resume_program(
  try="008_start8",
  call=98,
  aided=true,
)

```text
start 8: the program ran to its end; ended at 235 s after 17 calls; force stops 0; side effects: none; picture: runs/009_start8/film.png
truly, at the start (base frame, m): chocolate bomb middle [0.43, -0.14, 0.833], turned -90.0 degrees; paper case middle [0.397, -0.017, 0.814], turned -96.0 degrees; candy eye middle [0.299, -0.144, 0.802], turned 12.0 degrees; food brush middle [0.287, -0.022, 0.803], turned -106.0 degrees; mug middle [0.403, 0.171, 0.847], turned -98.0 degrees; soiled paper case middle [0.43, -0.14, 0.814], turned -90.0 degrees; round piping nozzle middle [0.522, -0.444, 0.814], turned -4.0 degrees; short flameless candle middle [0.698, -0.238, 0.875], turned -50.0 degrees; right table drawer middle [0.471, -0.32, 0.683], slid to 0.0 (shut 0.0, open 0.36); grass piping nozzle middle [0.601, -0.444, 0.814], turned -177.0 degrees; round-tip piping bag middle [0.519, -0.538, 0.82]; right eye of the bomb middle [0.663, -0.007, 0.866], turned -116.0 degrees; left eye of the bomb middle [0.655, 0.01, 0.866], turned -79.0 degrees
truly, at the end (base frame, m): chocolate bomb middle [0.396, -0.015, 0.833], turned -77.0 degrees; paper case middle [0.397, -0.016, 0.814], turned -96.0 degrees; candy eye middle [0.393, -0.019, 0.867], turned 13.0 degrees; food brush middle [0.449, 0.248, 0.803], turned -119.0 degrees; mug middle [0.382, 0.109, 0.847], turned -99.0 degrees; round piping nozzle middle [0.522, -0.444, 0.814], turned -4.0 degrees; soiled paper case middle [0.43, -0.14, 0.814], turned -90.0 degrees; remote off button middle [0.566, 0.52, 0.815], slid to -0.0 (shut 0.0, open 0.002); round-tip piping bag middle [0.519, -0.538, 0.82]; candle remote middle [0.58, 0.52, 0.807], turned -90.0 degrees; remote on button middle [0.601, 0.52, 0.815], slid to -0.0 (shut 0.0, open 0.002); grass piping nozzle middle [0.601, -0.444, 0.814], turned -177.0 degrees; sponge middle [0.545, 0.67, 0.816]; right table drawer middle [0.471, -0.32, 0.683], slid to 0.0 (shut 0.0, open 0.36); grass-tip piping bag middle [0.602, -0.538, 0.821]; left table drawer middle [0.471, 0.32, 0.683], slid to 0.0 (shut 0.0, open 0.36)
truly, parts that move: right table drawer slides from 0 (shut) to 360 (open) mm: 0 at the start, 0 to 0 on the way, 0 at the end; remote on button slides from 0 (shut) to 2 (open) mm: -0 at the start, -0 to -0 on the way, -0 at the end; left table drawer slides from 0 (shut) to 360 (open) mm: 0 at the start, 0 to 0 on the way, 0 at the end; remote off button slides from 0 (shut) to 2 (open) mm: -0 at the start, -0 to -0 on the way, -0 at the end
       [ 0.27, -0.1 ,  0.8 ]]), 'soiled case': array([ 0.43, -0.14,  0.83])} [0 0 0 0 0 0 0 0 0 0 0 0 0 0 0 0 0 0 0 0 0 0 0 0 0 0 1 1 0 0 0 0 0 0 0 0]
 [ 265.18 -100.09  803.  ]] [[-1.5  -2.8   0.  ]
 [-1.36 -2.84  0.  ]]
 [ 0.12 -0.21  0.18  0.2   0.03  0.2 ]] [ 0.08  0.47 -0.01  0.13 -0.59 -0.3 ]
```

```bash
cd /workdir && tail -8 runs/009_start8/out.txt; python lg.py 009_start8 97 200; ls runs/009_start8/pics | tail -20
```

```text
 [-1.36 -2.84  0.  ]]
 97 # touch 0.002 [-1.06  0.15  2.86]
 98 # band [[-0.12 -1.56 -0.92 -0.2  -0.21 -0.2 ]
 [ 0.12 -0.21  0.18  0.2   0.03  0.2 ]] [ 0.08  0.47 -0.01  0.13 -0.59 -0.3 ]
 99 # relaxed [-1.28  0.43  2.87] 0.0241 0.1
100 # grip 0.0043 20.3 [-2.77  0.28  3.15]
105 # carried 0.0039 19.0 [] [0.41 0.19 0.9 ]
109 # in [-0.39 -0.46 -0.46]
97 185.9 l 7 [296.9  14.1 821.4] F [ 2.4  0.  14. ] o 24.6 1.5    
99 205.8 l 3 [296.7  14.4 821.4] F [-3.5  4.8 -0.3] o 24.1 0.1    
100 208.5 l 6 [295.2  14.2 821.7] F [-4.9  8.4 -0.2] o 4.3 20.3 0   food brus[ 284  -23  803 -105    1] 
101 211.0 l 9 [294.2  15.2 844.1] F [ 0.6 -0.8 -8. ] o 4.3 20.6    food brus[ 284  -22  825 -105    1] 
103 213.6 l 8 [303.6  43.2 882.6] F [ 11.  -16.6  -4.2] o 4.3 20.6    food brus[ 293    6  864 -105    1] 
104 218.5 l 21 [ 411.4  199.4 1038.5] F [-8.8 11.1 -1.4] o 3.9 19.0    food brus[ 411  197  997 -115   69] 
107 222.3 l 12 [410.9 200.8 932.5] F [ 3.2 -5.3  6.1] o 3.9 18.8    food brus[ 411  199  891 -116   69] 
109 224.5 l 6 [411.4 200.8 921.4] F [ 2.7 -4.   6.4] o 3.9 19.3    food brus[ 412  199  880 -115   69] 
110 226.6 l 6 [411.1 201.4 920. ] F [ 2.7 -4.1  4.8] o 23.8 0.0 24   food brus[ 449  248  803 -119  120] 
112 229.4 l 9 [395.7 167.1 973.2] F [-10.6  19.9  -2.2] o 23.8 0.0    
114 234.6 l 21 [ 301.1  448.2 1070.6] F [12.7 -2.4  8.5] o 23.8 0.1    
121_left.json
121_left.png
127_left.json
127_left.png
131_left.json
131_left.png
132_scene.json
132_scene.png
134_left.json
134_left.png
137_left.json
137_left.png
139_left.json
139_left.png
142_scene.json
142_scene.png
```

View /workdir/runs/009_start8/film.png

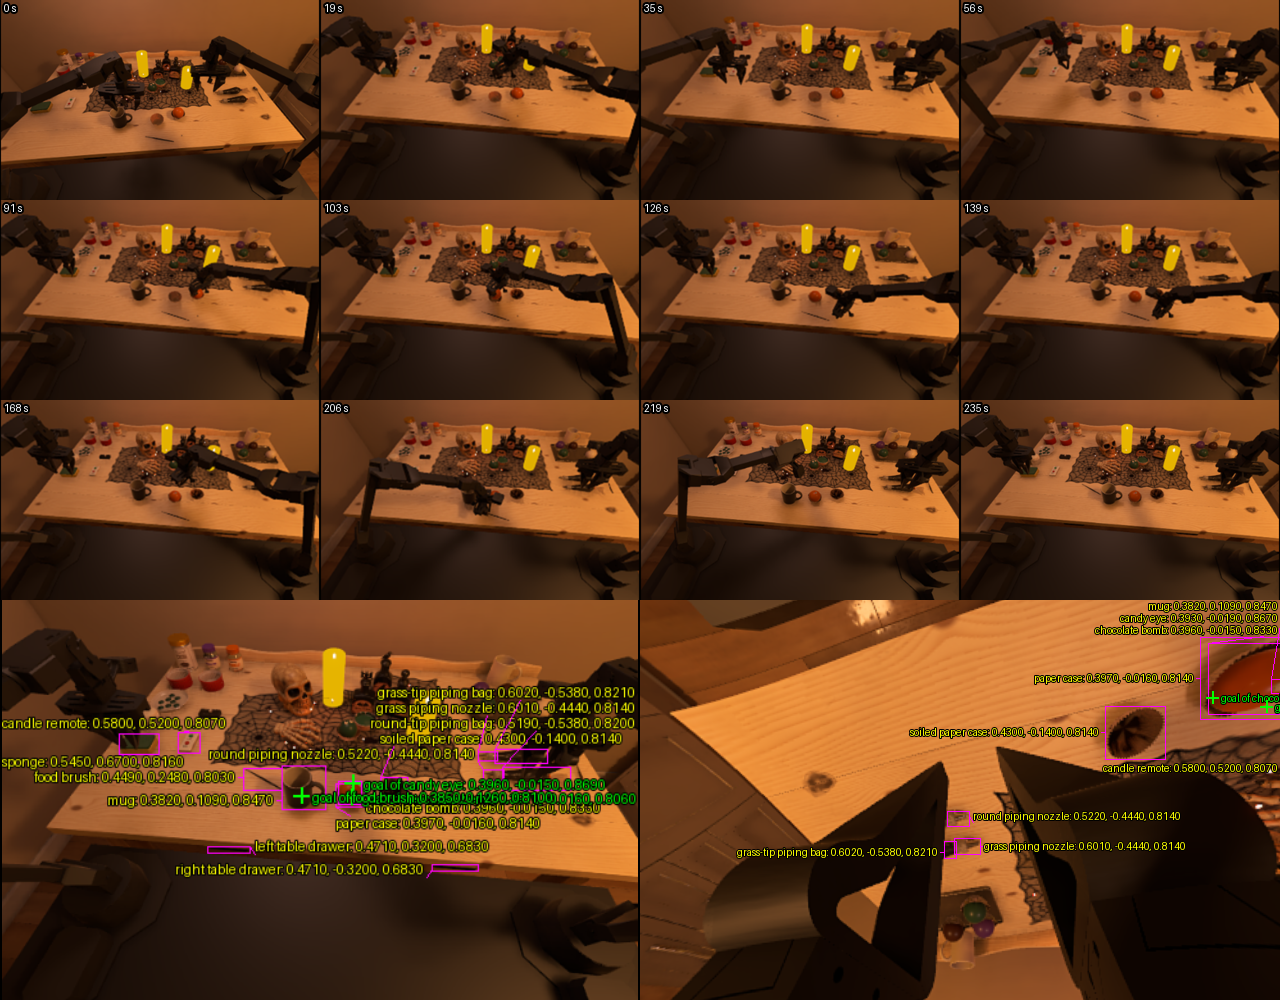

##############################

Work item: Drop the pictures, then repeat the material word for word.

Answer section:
resume_program(
  try="008_start8",
  call=98,
  aided=true,
)

```text
start 8: the program ran to its end; ended at 235 s after 17 calls; force stops 0; side effects: none; picture: runs/009_start8/film.png
truly, at the start (base frame, m): chocolate bomb middle [0.43, -0.14, 0.833], turned -90.0 degrees; paper case middle [0.397, -0.017, 0.814], turned -96.0 degrees; candy eye middle [0.299, -0.144, 0.802], turned 12.0 degrees; food brush middle [0.287, -0.022, 0.803], turned -106.0 degrees; mug middle [0.403, 0.171, 0.847], turned -98.0 degrees; soiled paper case middle [0.43, -0.14, 0.814], turned -90.0 degrees; round piping nozzle middle [0.522, -0.444, 0.814], turned -4.0 degrees; short flameless candle middle [0.698, -0.238, 0.875], turned -50.0 degrees; right table drawer middle [0.471, -0.32, 0.683], slid to 0.0 (shut 0.0, open 0.36); grass piping nozzle middle [0.601, -0.444, 0.814], turned -177.0 degrees; round-tip piping bag middle [0.519, -0.538, 0.82]; right eye of the bomb middle [0.663, -0.007, 0.866], turned -116.0 degrees; left eye of the bomb middle [0.655, 0.01, 0.866], turned -79.0 degrees
truly, at the end (base frame, m): chocolate bomb middle [0.396, -0.015, 0.833], turned -77.0 degrees; paper case middle [0.397, -0.016, 0.814], turned -96.0 degrees; candy eye middle [0.393, -0.019, 0.867], turned 13.0 degrees; food brush middle [0.449, 0.248, 0.803], turned -119.0 degrees; mug middle [0.382, 0.109, 0.847], turned -99.0 degrees; round piping nozzle middle [0.522, -0.444, 0.814], turned -4.0 degrees; soiled paper case middle [0.43, -0.14, 0.814], turned -90.0 degrees; remote off button middle [0.566, 0.52, 0.815], slid to -0.0 (shut 0.0, open 0.002); round-tip piping bag middle [0.519, -0.538, 0.82]; candle remote middle [0.58, 0.52, 0.807], turned -90.0 degrees; remote on button middle [0.601, 0.52, 0.815], slid to -0.0 (shut 0.0, open 0.002); grass piping nozzle middle [0.601, -0.444, 0.814], turned -177.0 degrees; sponge middle [0.545, 0.67, 0.816]; right table drawer middle [0.471, -0.32, 0.683], slid to 0.0 (shut 0.0, open 0.36); grass-tip piping bag middle [0.602, -0.538, 0.821]; left table drawer middle [0.471, 0.32, 0.683], slid to 0.0 (shut 0.0, open 0.36)
truly, parts that move: right table drawer slides from 0 (shut) to 360 (open) mm: 0 at the start, 0 to 0 on the way, 0 at the end; remote on button slides from 0 (shut) to 2 (open) mm: -0 at the start, -0 to -0 on the way, -0 at the end; left table drawer slides from 0 (shut) to 360 (open) mm: 0 at the start, 0 to 0 on the way, 0 at the end; remote off button slides from 0 (shut) to 2 (open) mm: -0 at the start, -0 to -0 on the way, -0 at the end
       [ 0.27, -0.1 ,  0.8 ]]), 'soiled case': array([ 0.43, -0.14,  0.83])} [0 0 0 0 0 0 0 0 0 0 0 0 0 0 0 0 0 0 0 0 0 0 0 0 0 0 1 1 0 0 0 0 0 0 0 0]
 [ 265.18 -100.09  803.  ]] [[-1.5  -2.8   0.  ]
 [-1.36 -2.84  0.  ]]
 [ 0.12 -0.21  0.18  0.2   0.03  0.2 ]] [ 0.08  0.47 -0.01  0.13 -0.59 -0.3 ]
```

```bash
cd /workdir && tail -8 runs/009_start8/out.txt; python lg.py 009_start8 97 200; ls runs/009_start8/pics | tail -20
```

```text
 [-1.36 -2.84  0.  ]]
 97 # touch 0.002 [-1.06  0.15  2.86]
 98 # band [[-0.12 -1.56 -0.92 -0.2  -0.21 -0.2 ]
 [ 0.12 -0.21  0.18  0.2   0.03  0.2 ]] [ 0.08  0.47 -0.01  0.13 -0.59 -0.3 ]
 99 # relaxed [-1.28  0.43  2.87] 0.0241 0.1
100 # grip 0.0043 20.3 [-2.77  0.28  3.15]
105 # carried 0.0039 19.0 [] [0.41 0.19 0.9 ]
109 # in [-0.39 -0.46 -0.46]
97 185.9 l 7 [296.9  14.1 821.4] F [ 2.4  0.  14. ] o 24.6 1.5    
99 205.8 l 3 [296.7  14.4 821.4] F [-3.5  4.8 -0.3] o 24.1 0.1    
100 208.5 l 6 [295.2  14.2 821.7] F [-4.9  8.4 -0.2] o 4.3 20.3 0   food brus[ 284  -23  803 -105    1] 
101 211.0 l 9 [294.2  15.2 844.1] F [ 0.6 -0.8 -8. ] o 4.3 20.6    food brus[ 284  -22  825 -105    1] 
103 213.6 l 8 [303.6  43.2 882.6] F [ 11.  -16.6  -4.2] o 4.3 20.6    food brus[ 293    6  864 -105    1] 
104 218.5 l 21 [ 411.4  199.4 1038.5] F [-8.8 11.1 -1.4] o 3.9 19.0    food brus[ 411  197  997 -115   69] 
107 222.3 l 12 [410.9 200.8 932.5] F [ 3.2 -5.3  6.1] o 3.9 18.8    food brus[ 411  199  891 -116   69] 
109 224.5 l 6 [411.4 200.8 921.4] F [ 2.7 -4.   6.4] o 3.9 19.3    food brus[ 412  199  880 -115   69] 
110 226.6 l 6 [411.1 201.4 920. ] F [ 2.7 -4.1  4.8] o 23.8 0.0 24   food brus[ 449  248  803 -119  120] 
112 229.4 l 9 [395.7 167.1 973.2] F [-10.6  19.9  -2.2] o 23.8 0.0    
114 234.6 l 21 [ 301.1  448.2 1070.6] F [12.7 -2.4  8.5] o 23.8 0.1    
121_left.json
121_left.png
127_left.json
127_left.png
131_left.json
131_left.png
132_scene.json
132_scene.png
134_left.json
134_left.png
137_left.json
137_left.png
139_left.json
139_left.png
142_scene.json
142_scene.png
```

View /workdir/runs/009_start8/film.png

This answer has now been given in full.